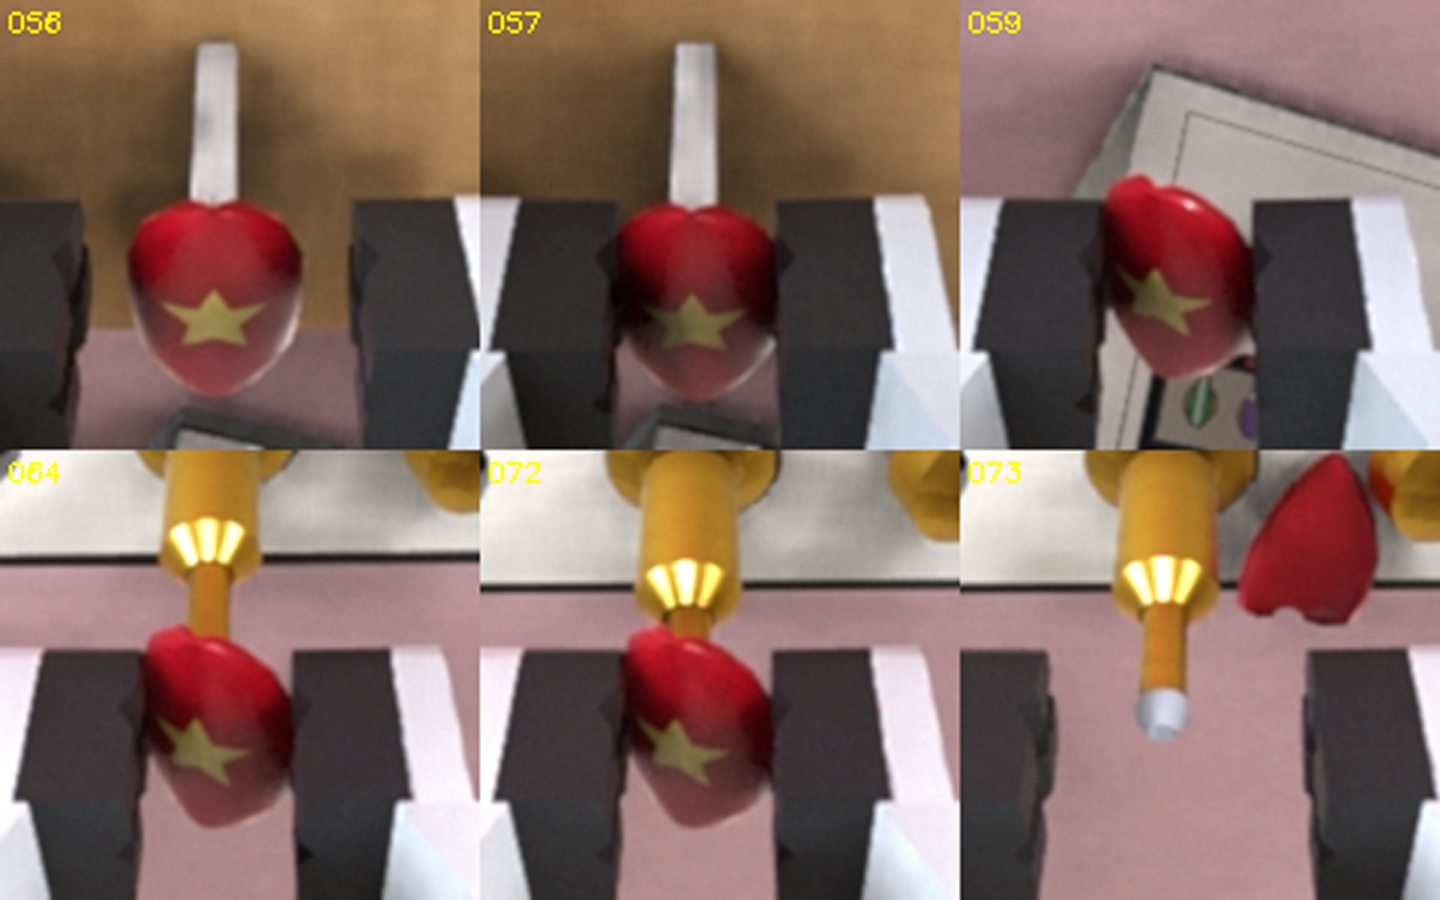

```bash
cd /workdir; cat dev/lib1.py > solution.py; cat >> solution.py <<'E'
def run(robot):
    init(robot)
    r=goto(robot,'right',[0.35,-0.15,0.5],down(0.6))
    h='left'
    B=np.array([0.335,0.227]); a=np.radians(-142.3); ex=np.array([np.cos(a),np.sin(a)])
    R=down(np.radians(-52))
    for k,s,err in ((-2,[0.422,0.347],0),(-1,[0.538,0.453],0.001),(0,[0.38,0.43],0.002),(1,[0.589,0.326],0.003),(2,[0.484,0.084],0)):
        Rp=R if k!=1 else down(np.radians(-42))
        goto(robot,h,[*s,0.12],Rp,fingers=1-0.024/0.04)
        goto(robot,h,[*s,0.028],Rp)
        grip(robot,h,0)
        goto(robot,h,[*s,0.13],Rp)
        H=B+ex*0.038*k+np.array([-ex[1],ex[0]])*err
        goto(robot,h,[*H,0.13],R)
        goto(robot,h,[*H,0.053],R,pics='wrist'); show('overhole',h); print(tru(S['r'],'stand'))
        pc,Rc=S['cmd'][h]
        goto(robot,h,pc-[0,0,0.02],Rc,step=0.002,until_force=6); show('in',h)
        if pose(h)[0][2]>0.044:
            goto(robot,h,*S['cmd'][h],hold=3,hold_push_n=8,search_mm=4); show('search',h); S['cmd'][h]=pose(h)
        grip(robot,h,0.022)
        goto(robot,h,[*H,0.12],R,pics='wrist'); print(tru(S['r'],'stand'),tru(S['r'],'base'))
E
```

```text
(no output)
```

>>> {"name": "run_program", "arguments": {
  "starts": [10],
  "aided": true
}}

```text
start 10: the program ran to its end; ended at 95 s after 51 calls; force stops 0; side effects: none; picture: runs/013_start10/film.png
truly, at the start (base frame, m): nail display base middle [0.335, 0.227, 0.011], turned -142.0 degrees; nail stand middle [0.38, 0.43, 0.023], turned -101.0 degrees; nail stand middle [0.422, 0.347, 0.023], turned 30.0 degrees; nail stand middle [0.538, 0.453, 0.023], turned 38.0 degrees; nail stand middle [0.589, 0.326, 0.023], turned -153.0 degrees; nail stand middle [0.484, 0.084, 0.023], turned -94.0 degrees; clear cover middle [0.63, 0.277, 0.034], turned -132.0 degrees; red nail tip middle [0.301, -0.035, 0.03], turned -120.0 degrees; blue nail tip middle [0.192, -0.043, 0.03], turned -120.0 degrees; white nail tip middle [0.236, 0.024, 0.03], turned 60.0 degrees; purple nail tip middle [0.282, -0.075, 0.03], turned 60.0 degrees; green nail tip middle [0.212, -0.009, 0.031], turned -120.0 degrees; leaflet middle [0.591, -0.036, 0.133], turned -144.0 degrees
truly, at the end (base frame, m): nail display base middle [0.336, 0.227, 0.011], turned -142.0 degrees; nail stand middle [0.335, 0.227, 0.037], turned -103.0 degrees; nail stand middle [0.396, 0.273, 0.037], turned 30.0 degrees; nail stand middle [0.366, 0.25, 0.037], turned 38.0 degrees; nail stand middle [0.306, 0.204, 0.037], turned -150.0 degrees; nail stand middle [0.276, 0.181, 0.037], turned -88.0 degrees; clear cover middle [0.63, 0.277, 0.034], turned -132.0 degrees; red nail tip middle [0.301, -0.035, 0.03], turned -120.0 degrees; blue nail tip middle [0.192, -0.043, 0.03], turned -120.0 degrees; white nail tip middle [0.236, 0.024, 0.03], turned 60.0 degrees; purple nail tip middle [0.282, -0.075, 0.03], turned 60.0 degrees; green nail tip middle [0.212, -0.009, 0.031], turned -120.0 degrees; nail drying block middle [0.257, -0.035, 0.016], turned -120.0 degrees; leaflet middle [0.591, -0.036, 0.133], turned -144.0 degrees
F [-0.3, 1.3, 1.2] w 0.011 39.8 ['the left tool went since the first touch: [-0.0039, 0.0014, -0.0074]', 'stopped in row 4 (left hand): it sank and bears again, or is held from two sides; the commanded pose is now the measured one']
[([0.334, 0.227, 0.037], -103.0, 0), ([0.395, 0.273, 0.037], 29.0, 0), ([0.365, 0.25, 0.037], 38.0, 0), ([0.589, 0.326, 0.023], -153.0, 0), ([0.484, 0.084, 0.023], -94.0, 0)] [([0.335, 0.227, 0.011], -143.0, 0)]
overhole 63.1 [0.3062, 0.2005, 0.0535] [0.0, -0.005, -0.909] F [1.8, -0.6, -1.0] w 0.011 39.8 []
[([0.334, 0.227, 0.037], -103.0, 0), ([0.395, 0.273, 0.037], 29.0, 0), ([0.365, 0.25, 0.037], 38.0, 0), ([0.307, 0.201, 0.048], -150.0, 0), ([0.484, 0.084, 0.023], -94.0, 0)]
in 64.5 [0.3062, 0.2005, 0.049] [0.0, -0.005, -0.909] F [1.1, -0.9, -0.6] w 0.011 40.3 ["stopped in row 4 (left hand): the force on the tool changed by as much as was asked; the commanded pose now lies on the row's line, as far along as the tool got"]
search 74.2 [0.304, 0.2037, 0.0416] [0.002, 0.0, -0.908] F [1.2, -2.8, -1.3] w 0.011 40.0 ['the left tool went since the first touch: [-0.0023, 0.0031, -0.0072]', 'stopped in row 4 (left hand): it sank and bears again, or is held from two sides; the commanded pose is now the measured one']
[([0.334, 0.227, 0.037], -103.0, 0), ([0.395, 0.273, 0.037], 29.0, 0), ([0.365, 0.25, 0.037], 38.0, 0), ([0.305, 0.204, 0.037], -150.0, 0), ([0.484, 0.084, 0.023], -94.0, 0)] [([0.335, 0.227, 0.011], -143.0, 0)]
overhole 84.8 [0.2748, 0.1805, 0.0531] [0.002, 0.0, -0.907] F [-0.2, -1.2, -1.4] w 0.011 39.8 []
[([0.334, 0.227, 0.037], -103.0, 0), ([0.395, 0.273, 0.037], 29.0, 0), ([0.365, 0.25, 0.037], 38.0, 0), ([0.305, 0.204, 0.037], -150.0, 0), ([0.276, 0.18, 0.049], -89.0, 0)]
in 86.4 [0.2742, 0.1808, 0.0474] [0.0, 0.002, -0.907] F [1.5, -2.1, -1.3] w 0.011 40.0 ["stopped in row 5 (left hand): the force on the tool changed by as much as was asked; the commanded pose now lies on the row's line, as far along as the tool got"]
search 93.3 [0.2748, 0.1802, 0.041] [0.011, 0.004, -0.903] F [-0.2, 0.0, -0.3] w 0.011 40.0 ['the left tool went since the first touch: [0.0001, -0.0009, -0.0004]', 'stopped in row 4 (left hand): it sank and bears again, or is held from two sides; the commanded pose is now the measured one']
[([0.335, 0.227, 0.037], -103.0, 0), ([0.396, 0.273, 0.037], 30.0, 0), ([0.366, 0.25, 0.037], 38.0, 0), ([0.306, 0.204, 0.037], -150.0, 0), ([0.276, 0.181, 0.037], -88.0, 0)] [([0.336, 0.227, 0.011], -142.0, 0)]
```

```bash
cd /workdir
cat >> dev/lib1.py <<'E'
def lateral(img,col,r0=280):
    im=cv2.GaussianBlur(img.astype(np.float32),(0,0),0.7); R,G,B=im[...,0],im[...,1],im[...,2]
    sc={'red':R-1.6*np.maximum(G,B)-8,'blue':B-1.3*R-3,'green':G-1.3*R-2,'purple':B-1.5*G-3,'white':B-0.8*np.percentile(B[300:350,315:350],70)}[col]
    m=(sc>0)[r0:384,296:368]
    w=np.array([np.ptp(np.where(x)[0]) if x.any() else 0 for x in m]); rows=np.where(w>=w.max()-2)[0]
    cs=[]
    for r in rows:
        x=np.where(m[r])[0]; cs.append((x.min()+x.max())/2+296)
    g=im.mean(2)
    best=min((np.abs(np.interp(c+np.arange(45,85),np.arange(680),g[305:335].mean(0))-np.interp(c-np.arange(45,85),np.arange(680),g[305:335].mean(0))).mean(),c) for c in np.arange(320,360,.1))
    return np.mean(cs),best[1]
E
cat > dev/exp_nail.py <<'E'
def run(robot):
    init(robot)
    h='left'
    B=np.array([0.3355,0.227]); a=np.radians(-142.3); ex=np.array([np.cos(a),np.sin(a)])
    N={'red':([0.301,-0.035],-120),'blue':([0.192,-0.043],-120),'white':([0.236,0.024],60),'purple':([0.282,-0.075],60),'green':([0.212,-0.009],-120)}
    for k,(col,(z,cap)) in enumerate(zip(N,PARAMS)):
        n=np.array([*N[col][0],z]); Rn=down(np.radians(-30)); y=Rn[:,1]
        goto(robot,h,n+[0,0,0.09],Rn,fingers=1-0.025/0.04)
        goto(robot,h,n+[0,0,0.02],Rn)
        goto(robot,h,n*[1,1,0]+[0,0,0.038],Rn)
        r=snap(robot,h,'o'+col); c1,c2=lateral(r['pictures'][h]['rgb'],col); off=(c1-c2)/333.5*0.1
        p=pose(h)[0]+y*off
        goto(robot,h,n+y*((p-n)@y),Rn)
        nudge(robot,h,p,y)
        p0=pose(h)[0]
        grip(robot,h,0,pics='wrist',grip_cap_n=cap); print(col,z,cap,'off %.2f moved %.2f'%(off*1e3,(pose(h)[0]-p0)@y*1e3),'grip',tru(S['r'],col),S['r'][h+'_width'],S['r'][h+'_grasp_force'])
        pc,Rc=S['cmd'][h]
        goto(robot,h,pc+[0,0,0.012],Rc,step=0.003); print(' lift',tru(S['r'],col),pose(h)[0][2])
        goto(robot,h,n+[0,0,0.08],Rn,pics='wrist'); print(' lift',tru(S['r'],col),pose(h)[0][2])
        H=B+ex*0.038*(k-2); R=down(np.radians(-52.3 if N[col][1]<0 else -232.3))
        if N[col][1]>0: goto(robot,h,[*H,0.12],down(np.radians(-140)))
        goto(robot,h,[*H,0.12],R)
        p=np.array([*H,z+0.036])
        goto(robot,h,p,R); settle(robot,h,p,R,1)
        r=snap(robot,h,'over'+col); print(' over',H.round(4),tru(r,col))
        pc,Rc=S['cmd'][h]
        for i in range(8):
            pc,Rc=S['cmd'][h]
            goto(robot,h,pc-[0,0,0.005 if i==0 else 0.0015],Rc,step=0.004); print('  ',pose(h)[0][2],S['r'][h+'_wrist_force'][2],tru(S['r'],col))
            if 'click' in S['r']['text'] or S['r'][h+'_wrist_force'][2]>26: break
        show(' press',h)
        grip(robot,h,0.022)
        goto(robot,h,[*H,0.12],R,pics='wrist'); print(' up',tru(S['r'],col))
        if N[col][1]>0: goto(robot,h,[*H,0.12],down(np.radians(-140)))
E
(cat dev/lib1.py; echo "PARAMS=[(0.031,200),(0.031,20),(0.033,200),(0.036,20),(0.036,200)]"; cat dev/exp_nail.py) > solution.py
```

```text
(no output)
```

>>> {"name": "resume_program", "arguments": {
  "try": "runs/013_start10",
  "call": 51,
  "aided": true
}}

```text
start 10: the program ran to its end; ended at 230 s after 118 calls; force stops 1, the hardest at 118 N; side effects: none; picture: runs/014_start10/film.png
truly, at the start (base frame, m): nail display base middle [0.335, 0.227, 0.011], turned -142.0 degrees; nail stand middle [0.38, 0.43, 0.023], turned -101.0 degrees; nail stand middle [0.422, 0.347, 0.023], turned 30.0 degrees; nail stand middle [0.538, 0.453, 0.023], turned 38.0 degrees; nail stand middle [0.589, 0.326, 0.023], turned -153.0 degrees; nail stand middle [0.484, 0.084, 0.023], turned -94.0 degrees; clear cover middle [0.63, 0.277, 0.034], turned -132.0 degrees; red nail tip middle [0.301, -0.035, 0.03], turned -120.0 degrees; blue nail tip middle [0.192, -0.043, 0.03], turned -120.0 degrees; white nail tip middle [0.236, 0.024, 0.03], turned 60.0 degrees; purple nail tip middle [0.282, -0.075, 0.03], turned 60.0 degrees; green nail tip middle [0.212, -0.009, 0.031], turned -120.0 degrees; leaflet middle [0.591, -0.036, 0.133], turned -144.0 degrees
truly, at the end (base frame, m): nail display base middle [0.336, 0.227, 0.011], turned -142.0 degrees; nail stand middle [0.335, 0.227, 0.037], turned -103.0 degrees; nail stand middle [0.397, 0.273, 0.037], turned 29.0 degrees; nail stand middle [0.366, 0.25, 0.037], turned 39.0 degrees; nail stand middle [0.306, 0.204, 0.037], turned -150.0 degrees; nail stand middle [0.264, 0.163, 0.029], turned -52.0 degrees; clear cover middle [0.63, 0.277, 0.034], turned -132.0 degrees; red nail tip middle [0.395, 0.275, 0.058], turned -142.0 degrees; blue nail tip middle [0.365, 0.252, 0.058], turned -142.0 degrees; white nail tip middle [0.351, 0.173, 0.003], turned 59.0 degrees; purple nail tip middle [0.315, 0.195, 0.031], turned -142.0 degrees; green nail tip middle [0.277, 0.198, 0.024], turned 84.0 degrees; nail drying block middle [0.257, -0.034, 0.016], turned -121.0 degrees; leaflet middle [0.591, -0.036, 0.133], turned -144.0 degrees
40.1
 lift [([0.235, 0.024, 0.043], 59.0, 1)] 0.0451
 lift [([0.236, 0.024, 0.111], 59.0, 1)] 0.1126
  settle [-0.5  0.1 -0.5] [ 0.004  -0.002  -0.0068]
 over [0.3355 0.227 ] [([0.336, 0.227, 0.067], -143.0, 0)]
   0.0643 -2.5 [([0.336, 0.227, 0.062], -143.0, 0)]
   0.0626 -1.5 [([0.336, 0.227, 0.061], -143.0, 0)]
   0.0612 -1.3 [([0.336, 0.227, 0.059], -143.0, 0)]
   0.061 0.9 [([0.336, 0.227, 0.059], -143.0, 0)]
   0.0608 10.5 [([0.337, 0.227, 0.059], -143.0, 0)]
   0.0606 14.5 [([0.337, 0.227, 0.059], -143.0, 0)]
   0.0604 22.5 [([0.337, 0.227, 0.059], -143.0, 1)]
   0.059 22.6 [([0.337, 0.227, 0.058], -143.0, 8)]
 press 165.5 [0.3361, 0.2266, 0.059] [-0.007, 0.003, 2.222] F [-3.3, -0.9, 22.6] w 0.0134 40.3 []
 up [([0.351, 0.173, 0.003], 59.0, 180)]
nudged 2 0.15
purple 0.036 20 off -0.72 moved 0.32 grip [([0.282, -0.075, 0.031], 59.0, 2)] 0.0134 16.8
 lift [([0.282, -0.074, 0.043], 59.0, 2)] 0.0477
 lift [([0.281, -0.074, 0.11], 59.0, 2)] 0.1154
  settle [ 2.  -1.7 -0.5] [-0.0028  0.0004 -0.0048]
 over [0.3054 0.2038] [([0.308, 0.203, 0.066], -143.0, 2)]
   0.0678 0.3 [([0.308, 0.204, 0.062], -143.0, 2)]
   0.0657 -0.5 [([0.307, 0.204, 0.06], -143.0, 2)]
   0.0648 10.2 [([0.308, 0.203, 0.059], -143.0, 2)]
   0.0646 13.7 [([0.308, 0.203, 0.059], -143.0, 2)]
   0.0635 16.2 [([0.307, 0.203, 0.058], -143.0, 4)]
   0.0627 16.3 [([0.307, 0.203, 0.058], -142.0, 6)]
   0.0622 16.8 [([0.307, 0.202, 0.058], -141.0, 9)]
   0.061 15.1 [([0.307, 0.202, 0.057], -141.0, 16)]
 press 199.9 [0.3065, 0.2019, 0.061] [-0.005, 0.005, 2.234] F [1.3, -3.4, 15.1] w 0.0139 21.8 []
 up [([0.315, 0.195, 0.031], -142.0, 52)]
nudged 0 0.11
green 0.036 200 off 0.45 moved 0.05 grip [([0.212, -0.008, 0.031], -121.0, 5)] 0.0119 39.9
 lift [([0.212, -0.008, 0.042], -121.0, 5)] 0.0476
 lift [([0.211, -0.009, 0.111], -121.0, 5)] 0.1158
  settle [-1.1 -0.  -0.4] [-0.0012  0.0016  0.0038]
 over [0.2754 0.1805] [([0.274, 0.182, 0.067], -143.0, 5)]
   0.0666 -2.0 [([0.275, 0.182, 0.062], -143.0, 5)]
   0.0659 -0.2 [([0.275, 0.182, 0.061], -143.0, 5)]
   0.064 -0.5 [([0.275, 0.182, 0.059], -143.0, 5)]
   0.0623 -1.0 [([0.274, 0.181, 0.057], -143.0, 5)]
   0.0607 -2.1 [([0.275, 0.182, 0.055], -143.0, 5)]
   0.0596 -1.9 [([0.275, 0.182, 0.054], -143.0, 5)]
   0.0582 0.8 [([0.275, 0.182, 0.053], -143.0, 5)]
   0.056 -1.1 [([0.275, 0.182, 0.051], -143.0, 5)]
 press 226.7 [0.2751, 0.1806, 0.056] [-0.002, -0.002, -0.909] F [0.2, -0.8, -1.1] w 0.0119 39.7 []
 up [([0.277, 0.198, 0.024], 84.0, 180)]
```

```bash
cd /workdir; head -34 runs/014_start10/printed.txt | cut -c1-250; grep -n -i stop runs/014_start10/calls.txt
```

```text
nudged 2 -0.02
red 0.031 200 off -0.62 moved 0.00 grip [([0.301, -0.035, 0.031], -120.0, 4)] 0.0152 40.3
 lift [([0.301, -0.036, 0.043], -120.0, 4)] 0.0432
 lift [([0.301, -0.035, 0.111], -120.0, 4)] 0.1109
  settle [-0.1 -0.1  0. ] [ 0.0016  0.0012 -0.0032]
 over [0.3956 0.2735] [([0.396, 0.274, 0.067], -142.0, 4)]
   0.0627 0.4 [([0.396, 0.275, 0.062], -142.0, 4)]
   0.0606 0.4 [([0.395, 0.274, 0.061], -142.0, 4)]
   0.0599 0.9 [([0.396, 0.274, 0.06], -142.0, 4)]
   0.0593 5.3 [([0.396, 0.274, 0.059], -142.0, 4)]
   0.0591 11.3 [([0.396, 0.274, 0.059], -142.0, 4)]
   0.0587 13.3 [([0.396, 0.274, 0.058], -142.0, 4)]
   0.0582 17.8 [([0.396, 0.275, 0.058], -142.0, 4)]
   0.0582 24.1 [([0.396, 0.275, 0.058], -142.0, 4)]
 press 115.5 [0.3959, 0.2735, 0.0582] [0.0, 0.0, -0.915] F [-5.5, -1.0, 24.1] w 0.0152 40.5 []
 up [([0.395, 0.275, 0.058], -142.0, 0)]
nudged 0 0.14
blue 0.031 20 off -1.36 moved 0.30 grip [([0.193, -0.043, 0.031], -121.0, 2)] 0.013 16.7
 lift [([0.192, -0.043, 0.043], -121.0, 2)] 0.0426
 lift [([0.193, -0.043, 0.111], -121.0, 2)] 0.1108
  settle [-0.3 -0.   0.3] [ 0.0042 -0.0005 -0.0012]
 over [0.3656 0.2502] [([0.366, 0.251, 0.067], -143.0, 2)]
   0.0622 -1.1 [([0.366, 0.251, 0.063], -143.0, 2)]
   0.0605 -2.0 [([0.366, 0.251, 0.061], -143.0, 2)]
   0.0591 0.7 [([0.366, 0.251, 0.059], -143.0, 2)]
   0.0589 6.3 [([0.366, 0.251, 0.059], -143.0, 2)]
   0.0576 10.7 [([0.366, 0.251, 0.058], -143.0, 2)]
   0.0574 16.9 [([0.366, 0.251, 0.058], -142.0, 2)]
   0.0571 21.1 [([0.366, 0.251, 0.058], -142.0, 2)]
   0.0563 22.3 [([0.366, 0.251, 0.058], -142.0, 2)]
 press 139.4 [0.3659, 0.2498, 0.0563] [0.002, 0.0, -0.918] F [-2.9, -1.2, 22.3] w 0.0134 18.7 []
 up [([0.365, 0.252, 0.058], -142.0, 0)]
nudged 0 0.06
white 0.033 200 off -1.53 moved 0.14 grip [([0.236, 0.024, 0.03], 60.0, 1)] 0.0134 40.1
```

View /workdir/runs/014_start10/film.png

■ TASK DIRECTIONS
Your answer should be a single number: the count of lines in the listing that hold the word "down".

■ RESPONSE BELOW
7